Missions Economique de Casablanca

 Un entretien avec Patrick Hervé, conseiller économique et commercial, chef de la Mission Economique

Patrick Hervé : Je pense qu'il ne faut pas que les enseignes françaises considèrent le Maroc comme un pays où il est facile de s'implanter. C'est vrai qu'il est tentant de considérer que la proximité culturelle, les atouts du pays et le développement rapide des réseaux sont des atouts, mais il y a des incontournables que les enseignes doivent respecter. Il est indispensable de réaliser une étude de faisabilité, une étude de marché. C'est un pays où le relationnel joue énormément et le choix du partenaire va être un facteur clé de la réussite... ou de l'échec de l'enseigne.

Les quelques échecs connus montrent que même les grands groupes n'ont pas tenu compte de ces obligations.
Il faut impérativement que les franchiseurs dépassent le côté émotionnel !

Yves SASSI : Comment fonctionnent les Missions Economiques et que peuvent en attendre les enseignes françaises qui souhaitent venir sur le marché marocain ?

Patrick Hervé : Il existe 156 missions Economiques dans le monde, qui dépendent du Ministère de l'Economie, des finances et de l'industrie.
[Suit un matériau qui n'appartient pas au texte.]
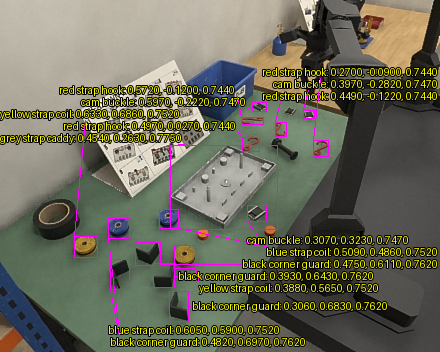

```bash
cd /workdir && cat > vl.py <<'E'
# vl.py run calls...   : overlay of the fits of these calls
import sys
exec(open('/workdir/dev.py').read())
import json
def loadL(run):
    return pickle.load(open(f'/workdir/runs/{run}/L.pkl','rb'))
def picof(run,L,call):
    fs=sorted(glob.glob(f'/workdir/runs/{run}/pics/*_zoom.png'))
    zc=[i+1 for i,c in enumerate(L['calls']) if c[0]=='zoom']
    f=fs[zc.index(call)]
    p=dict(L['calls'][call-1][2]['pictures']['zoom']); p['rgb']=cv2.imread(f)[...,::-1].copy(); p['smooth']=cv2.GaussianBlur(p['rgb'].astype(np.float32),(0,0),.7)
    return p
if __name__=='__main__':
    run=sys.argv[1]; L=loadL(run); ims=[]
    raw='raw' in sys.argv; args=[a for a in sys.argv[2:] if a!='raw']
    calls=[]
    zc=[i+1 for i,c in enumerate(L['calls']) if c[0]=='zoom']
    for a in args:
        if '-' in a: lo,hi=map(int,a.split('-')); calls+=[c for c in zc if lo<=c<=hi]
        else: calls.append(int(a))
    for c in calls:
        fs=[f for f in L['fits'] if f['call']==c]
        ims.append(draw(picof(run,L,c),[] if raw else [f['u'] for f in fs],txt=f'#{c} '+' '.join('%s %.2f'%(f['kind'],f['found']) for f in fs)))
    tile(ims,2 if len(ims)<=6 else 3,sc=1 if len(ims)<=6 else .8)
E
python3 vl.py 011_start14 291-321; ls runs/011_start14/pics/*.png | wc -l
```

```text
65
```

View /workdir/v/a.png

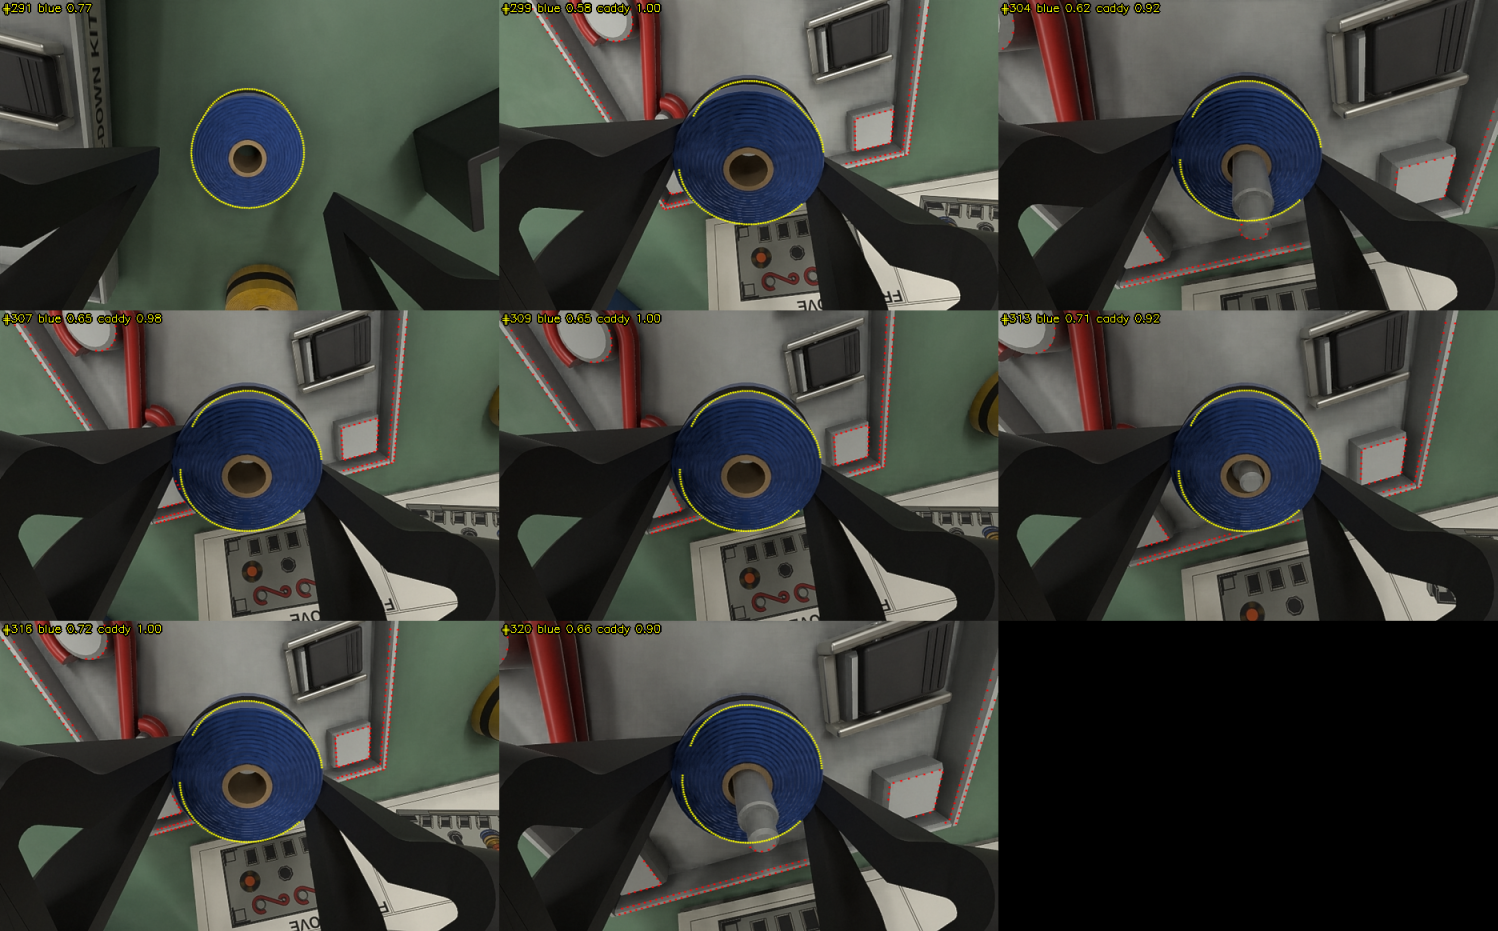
Nous sommes organisés en domaines d'expertise. Concernant le Maghreb et le moyen Orient, c'est Emmanuel Duval qui est notre expert dans les domaines du commerce et de la distribution. Il est particulièrement bien intégré dans le monde de la distribution marocain.
Le rôle de la Mission Economique est d'aider l'entreprise française à bien comprendre le pays et à lui permettre de trouver les outils nécessaires à la réussite de son installation, que ce soit en filiale directe ou en partenariat.
Nous jouons le rôle d'un interlocuteur, très implanté dans le pays, qui va expliquer les aspects favorables et ceux moins évidents que l'entreprise mettrait plus de temps à cerner. Nous sommes également en relation avec des partenaires économiques locaux, que nous connaissons bien et qui peuvent permettre de bien s'intégrer dans le paysage économique local.

Les outils que nous mettons à leur disposition sont de différents ordres.

Les documentations pratiques, sous forme de fiches de synthèse, qui donnent une première analyse du pays et de ses besoins et des marchés existants ou à développer. Elles donnent un des informations sur le marché local et sur les opérateurs.
Concernant le domaine spécifique de la franchise, nous venons de publier un guide répertoire qui présente la franchise au Maroc et les différents interlocuteurs (investisseurs potentiels identifiés de bonne notoriété). Par ailleurs notre rôle est également de recevoir les entreprises et de leur parler du marché, des pratiques, de l'environnement qu'ils trouveront dans le pays. A leur demande, nous réalisons les études de marché et allons jusqu'à réaliser des tests produits, auprès des opérateurs locaux.
L'une de nos prestations phares est l'organisation de missions de prospection. Grâce à ces missions, les entreprises se créent un début de relationnel local, outil évidement très utile pour lancer une démarche active.
Tous ces outils sont adaptés aux besoins réels exprimés par les dirigeants.

Yves SASSI : Quels conseils pouvez vous donner aux franchiseurs français qui souhaitent s'implanter au Maroc ?

Patrick Hervé : Ce que les franchiseurs doivent bien comprendre c'est que les produits et services qu'ils proposent doivent être adaptés au marché local, notamment en ce qui concerne les prix. Beaucoup d'enseignes démarrent en se plaçant dans le haut de gamme, alors que la demande est très importante à des niveaux plus bas. D'ailleurs les franchiseurs marocains qui se développent l'on parfaitement compris et ont réussi à créer des enseignes accessibles au plus grand nombre. Et le nombre des points de vente créés est nettement supérieur à celui des enseignes internationales.

Yves SASSI : Quel est, selon vous, l'avenir de la franchise au Maroc ?

Patrick Hervé : Son développement va se poursuivre, je dirais, pour des raisons mécaniques dues à la demande de plus en plus forte de la part des consommateurs. Mais il n'est pas impossible de penser qu'un réajustement se fasse, parce que certaines enseignes se sont installées sans avoir préalablement analysé le marché. On connaît depuis 2 ou 3 ans une certaine euphorie. Tout le monde se lance dans l'émotionnel et pas toujours dans le rationnel. On a connu en France une période de reflux et je vois mal comment on pourrait éviter cela au Maroc.
En revanche, de nouvelles enseignes vont se créer au Maroc. On sent qu'une réelle modernisation du commerce est enclenchée. Cela est vrai également chez les petits commerçants qui ont compris la nécessité de mutualiser leurs forces. D'ailleurs, il suffit de suivre le développement de la grande distribution qui, après avoir créé des hypermarchés en périphérie des grandes métropoles, commence à s'implanter dans les villes moyennes.